Thursday, 11 September 2025

It's So Hard To Love When Love Was Your Great Disappointment

I found this review of Rattlesnakes (20th Anniversary Deluxe Edition) by Lloyd Cole & The Commotions that I wrote in February 2006, which I wanted to share.

The review's opening comment about my youth being firmly in the past is felt evenly more keenly by the sobering realisation that Rattlesnakes celebrated its 40th anniversary last year.

Anyhoo... over to my younger self.



A twentieth anniversary reissue for the band’s debut album, more evidence that my teenage years are rapidly retreating into the past. It’s difficult to place these songs in the glossy mid-1980s, thanks to a combination of sharp lyrics, an unusual (for a mainstream UK ‘pop’ band) predilection for country music and deft production from Paul Hardiman. 
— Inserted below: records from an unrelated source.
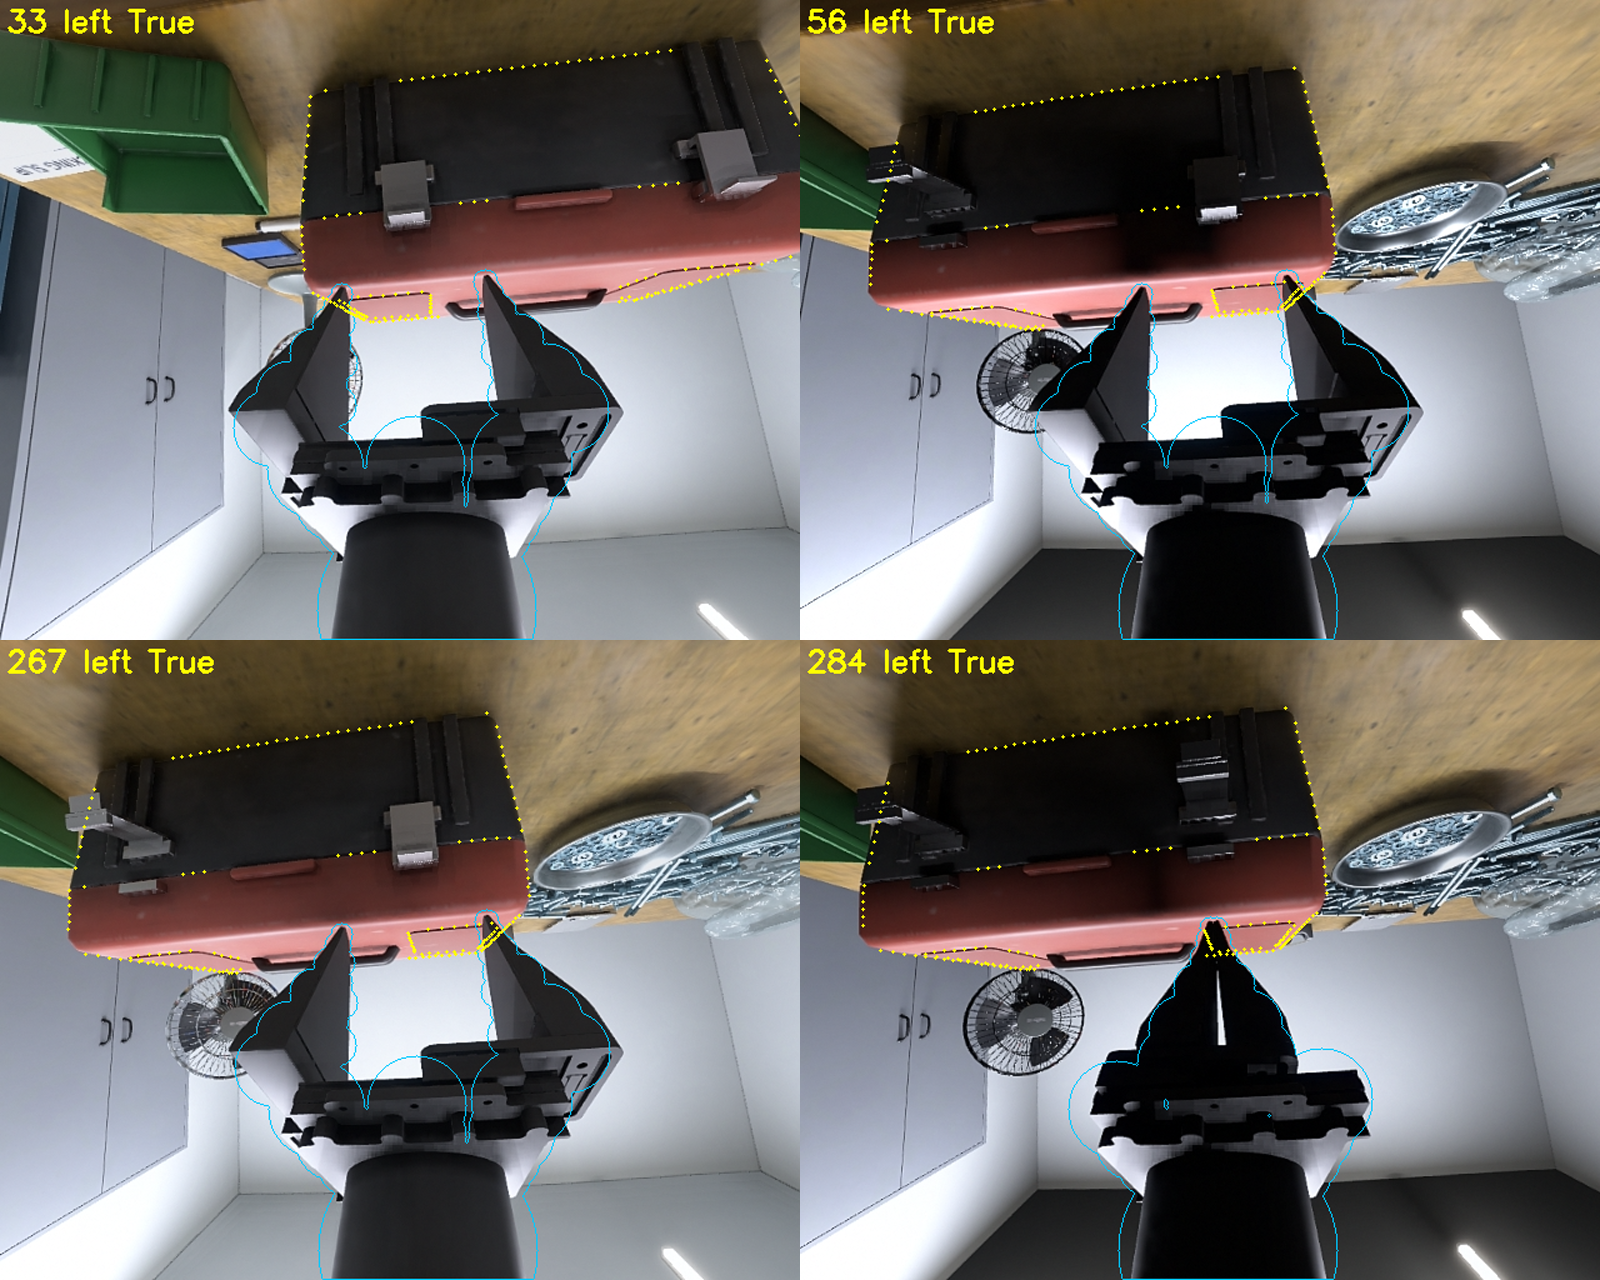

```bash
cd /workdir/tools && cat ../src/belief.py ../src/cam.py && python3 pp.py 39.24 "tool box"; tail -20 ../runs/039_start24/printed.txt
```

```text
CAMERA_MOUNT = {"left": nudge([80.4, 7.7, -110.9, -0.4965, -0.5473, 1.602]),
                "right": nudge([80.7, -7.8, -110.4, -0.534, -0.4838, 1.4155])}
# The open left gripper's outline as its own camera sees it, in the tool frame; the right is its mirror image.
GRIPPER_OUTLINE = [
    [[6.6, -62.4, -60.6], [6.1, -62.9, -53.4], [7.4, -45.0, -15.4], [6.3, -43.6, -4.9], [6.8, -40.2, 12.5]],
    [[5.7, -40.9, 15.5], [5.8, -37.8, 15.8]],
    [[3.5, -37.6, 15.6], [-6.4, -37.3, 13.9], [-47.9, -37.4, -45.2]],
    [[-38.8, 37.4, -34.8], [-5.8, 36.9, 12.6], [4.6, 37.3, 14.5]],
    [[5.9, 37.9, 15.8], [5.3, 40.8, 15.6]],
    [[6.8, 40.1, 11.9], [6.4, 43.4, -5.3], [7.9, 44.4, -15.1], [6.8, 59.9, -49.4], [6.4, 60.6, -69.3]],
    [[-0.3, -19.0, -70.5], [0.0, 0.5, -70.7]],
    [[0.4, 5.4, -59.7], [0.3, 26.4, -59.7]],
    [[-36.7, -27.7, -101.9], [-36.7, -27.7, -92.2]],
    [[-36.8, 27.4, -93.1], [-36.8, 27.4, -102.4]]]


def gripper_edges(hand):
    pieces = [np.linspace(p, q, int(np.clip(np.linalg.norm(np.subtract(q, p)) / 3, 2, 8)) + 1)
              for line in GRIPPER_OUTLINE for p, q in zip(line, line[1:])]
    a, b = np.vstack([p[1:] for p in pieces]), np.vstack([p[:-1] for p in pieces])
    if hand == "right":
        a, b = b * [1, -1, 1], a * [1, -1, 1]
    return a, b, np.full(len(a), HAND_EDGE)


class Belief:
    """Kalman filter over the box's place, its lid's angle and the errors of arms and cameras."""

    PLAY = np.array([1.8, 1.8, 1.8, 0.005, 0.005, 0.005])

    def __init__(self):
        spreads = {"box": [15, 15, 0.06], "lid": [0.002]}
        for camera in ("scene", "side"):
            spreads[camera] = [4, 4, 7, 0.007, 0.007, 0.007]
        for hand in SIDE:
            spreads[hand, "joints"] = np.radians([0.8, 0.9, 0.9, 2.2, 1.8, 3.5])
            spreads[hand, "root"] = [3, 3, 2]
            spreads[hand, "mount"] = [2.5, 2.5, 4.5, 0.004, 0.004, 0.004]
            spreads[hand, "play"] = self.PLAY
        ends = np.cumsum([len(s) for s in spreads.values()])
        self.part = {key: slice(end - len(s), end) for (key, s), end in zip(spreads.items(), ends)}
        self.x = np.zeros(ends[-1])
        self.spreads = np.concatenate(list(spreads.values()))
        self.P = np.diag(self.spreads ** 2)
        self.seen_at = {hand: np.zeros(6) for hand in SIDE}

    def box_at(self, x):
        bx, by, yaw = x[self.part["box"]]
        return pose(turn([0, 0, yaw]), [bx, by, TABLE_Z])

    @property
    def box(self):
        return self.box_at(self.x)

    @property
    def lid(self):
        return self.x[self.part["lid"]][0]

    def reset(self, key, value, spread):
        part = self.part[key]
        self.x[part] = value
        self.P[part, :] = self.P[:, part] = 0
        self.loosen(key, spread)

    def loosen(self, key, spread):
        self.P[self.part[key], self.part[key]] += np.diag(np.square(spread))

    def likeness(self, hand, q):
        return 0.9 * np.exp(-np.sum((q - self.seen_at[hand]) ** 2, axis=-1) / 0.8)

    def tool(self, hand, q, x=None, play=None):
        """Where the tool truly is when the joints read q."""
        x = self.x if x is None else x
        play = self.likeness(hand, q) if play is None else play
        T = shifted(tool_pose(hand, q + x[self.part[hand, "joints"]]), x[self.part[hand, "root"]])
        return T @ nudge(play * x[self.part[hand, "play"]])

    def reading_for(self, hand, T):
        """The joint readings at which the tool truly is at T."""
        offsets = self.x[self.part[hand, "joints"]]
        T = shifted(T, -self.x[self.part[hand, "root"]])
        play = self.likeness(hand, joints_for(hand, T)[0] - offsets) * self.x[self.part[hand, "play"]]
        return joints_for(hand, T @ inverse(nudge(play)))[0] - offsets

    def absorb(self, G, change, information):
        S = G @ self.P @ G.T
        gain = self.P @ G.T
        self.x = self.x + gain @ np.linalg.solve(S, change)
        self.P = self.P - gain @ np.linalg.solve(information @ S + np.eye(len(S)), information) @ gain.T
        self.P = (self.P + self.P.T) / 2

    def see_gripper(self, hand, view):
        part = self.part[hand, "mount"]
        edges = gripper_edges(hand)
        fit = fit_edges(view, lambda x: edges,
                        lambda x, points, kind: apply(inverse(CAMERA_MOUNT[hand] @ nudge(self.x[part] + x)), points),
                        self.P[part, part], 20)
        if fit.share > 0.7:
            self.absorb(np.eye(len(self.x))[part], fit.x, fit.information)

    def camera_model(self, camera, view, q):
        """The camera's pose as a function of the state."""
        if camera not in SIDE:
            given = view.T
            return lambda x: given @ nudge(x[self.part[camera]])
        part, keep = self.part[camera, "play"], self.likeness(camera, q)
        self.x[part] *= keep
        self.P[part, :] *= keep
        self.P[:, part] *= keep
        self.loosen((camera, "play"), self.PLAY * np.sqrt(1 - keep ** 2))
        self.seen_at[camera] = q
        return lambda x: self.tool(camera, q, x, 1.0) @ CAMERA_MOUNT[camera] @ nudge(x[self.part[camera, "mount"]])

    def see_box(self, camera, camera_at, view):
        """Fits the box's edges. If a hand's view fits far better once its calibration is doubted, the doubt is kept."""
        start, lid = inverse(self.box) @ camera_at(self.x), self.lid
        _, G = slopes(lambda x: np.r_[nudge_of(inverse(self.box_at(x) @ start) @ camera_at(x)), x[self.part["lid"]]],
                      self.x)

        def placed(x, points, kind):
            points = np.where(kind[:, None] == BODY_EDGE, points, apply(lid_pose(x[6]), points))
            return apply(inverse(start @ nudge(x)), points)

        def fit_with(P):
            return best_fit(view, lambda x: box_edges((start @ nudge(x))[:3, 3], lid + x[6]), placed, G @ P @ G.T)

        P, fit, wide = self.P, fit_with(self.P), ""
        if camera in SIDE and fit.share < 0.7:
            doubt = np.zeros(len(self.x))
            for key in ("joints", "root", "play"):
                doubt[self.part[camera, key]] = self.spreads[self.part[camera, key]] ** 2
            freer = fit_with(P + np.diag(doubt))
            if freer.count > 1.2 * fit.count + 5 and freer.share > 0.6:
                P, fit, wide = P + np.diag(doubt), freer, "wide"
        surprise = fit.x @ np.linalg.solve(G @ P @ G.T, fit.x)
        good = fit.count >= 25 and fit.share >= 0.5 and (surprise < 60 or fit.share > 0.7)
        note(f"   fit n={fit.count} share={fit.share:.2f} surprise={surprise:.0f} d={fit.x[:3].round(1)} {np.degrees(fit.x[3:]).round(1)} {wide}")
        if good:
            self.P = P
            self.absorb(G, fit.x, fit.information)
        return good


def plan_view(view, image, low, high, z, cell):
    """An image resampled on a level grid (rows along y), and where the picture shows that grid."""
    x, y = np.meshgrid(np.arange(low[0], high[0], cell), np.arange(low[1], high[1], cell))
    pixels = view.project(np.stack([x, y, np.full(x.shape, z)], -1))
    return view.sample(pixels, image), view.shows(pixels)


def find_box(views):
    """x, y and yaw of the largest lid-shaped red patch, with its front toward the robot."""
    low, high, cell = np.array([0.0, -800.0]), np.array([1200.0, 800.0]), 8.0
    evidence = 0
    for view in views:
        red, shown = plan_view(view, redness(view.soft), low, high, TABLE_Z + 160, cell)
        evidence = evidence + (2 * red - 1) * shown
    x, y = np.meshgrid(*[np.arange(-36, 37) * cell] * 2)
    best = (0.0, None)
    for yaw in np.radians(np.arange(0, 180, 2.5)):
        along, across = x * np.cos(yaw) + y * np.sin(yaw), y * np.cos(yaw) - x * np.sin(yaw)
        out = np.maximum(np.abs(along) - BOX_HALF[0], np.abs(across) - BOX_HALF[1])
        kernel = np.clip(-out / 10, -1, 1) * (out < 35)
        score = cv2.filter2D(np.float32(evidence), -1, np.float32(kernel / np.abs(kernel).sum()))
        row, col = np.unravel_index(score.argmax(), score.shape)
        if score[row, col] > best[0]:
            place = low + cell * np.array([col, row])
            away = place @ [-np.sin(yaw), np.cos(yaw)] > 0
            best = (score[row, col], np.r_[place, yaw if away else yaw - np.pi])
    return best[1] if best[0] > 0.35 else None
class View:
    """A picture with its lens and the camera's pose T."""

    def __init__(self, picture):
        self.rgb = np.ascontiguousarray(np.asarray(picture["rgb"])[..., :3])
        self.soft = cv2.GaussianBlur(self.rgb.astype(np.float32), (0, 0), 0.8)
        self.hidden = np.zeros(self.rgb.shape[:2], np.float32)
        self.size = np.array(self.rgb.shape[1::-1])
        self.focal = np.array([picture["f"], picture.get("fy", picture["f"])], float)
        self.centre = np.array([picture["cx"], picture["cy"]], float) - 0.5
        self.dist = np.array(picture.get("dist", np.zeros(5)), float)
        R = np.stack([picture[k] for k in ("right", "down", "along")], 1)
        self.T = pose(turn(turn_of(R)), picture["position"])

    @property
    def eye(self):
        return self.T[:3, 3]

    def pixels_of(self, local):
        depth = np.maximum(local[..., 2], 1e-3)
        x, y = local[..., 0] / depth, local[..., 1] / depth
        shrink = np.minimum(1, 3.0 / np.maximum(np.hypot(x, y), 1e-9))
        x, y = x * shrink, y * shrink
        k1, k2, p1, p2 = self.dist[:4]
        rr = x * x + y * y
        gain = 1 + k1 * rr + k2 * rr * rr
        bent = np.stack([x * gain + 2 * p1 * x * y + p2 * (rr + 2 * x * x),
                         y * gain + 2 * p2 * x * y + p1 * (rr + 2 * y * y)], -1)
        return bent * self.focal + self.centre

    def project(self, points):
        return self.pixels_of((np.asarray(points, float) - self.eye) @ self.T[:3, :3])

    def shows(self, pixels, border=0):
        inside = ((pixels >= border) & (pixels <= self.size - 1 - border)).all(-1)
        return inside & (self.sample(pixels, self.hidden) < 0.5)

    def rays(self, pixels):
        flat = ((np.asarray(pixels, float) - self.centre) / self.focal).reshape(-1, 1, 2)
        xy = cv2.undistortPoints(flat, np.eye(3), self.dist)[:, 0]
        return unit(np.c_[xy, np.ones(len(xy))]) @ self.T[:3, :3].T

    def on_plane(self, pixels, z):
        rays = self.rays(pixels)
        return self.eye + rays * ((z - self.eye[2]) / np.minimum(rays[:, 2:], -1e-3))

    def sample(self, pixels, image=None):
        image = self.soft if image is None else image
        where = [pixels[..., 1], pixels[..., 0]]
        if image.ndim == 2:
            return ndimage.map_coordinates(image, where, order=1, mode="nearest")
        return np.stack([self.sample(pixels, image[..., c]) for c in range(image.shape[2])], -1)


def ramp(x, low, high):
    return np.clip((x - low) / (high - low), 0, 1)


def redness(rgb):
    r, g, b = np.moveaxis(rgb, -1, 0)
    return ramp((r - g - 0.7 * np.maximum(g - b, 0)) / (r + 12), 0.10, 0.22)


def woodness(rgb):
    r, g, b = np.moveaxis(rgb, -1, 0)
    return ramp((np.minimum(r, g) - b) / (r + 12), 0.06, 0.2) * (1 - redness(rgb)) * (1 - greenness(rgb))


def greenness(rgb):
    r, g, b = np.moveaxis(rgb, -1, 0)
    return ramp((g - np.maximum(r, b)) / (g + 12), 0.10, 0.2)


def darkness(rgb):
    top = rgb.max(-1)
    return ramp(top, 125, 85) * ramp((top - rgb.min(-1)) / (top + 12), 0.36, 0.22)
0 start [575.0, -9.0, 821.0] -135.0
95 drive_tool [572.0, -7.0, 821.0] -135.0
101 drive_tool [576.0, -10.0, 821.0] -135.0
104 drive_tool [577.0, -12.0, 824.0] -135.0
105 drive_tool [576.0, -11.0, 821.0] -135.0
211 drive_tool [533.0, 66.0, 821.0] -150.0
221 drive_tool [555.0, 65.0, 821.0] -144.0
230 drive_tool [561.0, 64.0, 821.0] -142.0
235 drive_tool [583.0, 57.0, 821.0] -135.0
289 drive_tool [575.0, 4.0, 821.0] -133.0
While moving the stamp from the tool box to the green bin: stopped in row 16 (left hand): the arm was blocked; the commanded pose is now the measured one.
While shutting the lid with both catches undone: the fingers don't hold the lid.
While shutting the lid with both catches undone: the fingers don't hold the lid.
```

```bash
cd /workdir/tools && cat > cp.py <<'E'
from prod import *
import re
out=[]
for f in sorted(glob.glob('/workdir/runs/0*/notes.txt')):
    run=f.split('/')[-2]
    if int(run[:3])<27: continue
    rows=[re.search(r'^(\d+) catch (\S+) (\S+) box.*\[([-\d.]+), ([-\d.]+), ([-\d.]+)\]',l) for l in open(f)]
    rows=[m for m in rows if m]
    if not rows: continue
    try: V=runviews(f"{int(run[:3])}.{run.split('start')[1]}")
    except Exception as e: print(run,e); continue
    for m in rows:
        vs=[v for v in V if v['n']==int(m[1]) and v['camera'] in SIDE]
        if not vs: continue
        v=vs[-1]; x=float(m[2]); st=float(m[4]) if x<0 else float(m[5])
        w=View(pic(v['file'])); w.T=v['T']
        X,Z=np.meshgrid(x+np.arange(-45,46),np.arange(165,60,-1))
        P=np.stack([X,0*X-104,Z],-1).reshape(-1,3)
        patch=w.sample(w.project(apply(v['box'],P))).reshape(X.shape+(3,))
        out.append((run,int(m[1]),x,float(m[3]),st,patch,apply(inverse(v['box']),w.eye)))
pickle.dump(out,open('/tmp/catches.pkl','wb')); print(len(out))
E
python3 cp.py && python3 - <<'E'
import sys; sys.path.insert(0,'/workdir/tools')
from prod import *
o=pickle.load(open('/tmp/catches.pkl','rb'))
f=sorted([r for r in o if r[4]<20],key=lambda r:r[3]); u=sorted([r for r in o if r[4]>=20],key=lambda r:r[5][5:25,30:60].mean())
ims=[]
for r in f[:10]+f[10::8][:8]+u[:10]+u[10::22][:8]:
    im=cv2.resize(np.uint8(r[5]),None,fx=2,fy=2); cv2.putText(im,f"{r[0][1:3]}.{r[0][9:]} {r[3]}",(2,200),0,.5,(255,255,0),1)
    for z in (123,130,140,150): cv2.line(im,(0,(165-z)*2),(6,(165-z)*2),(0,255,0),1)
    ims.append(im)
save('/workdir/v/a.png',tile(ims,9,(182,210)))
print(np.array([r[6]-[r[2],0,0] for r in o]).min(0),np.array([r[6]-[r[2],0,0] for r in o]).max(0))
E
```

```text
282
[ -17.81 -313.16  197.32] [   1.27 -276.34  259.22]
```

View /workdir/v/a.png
During my “headphone years”, when songs were played in a dimly lit bedroom and the narrative meant as much as the melody, Rattlesnakes ranked up there with The The’s Soul Mining and The Smiths’ Hatful Of Hollow and, on reflection, has stood the test of time.

There’s no sense of filler, with ten songs clocking in at just over half an hour and a near flawless running order. The statement of intent is there from the outset, with Perfect Skin's declaration that 

I choose my friends only far too well 
I’m up on the pavement
They’re all down in the cellar 
with their government grants and my IQ

It was perhaps inevitable that, like The Smiths, Lloyd Cole & The Commotions would be pigeonholed as ‘student bedsit soundtrack music’, given the lyrical references to Norman Mailer, Love’s Arthur Lee and Eve Marie Saint, and love songs about girls with “cheekbones like geometry” who “know how to spell ‘audaciously’”

Yet Cole’s admittedly maudlin delivery is balanced with humour and strong melodies, arguably equalling The Smiths in this respect. 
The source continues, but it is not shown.